Last year, we welcomed a whole host of new cryptocurrencies to the Wirex app. One of them was the native token of the Tezos blockchain, the tez (XTZ).
Let’s see what it’s all about.
Tezos serves as a platform for deploying smart contracts, which can be used to create new digital assets or dapps. Its programmable nature makes it comparable to Ethereum, however it claims to offer a more advanced infrastructure that is designed to evolve and improve over time without there ever being the danger of a hard fork.
XTZ fuels the Tezos platform and allows users to vote on potential changes to the software. Once decided and passed, the software is updated immediately.
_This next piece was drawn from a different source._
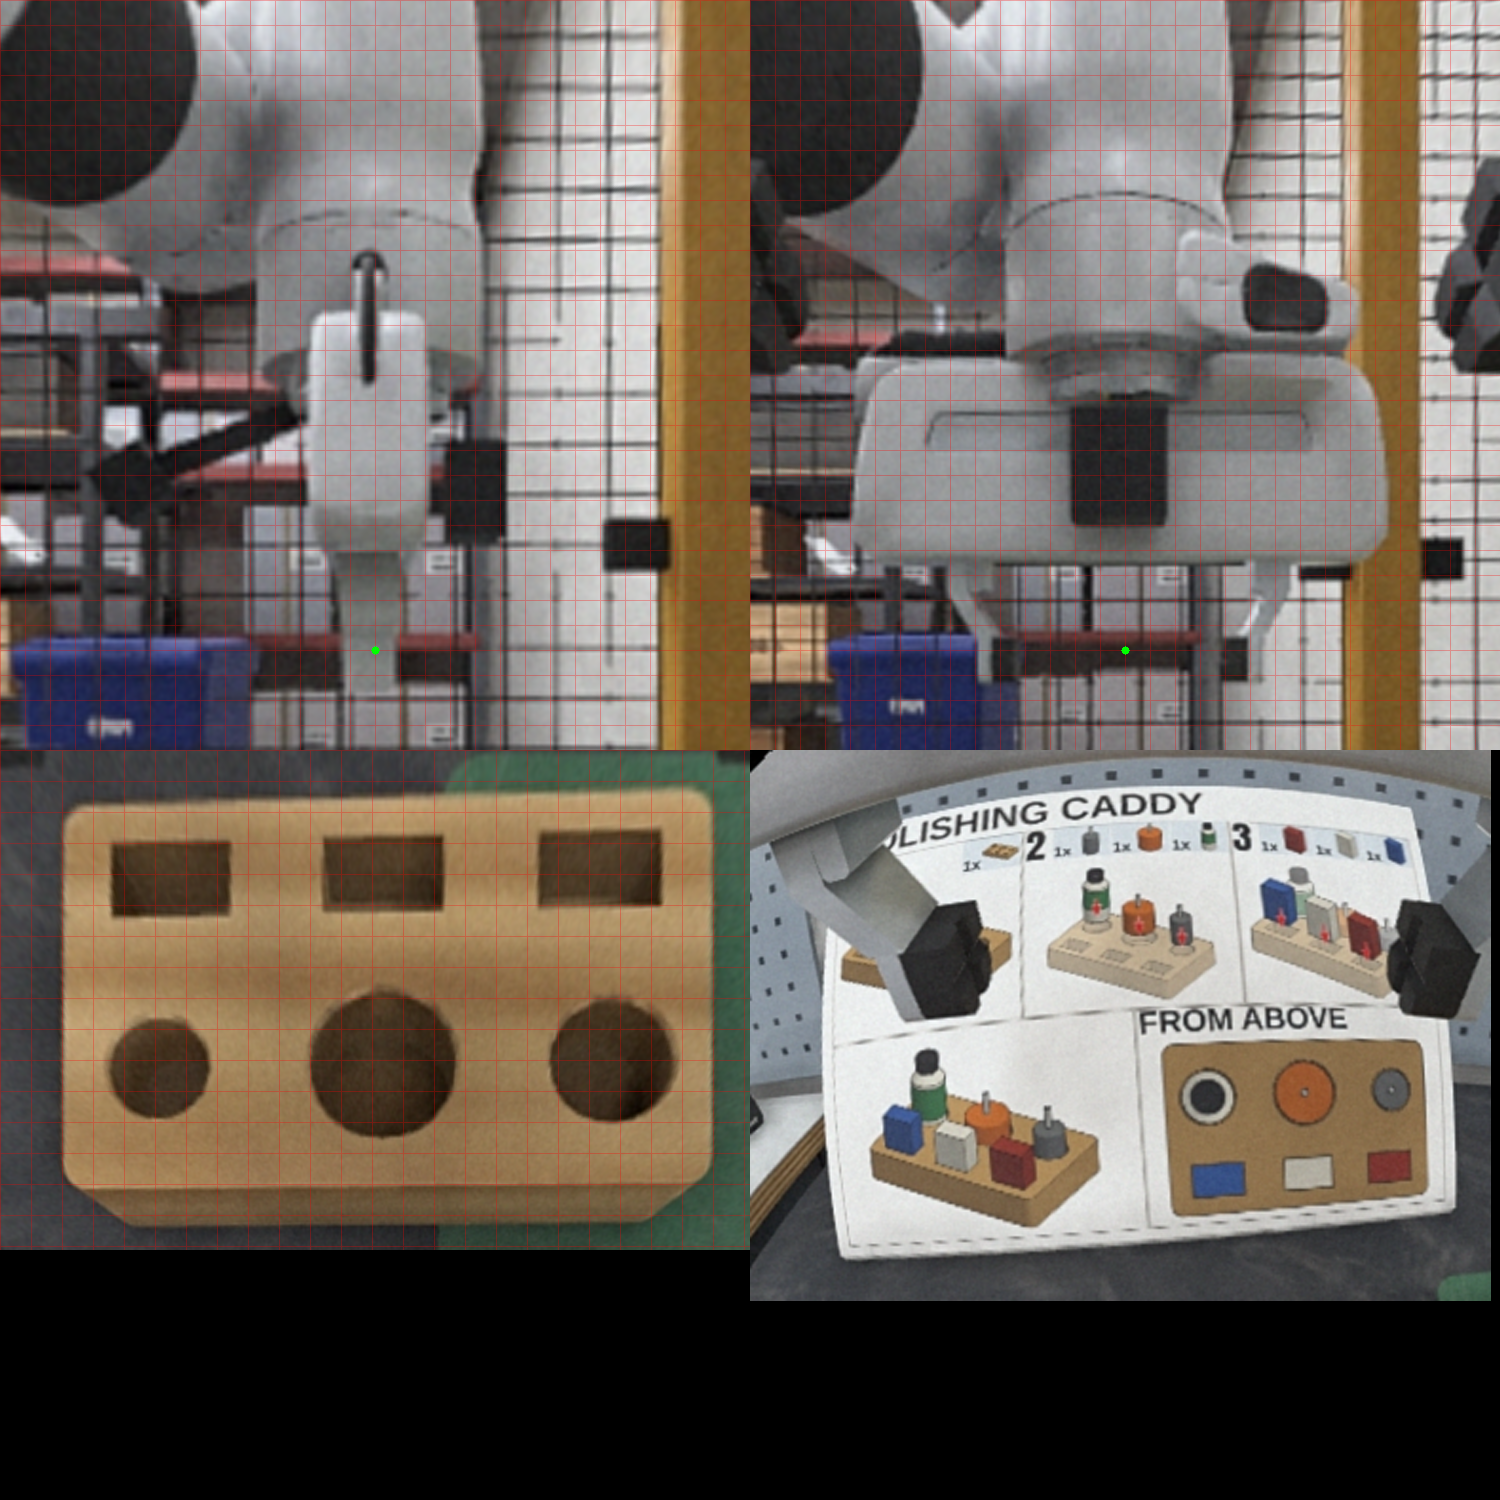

In the Tezos network, the act of validating transactions is known as “baking” (other networks call this “mining” or “validation” depending on the type of consensus mechanism they operate). The process involves a “baker” staking XTZ for a chance to be selected to create a transaction block. Once created, the block is then sent to 32 other bakers to contest its validity. If the majority agree, it’s added to the Tezos blockchain.
Bakers are incentivised to take part in the process by earning XTZ rewards, which are paid out according to the amount they bake.
Tezos was co-founded by husband-and-wife duo Arthur and Kathleen Breitman and launched in 2014. The Switzerland-based Tezos Foundation was created in 2017 to support the project and successfully raised $232 million in BTC and ETH - one of the biggest ICOs at the time.
Interestingly, both the Tezos position paper and whitepaper were originally published under the pseudonym L.M Goodman. The pseudonym was apparently a snide reference to the Newsweek journalist, Leah McGrath Goodman, who famously misidentified the person behind Bitcoin founder, Satoshi Nakamoto.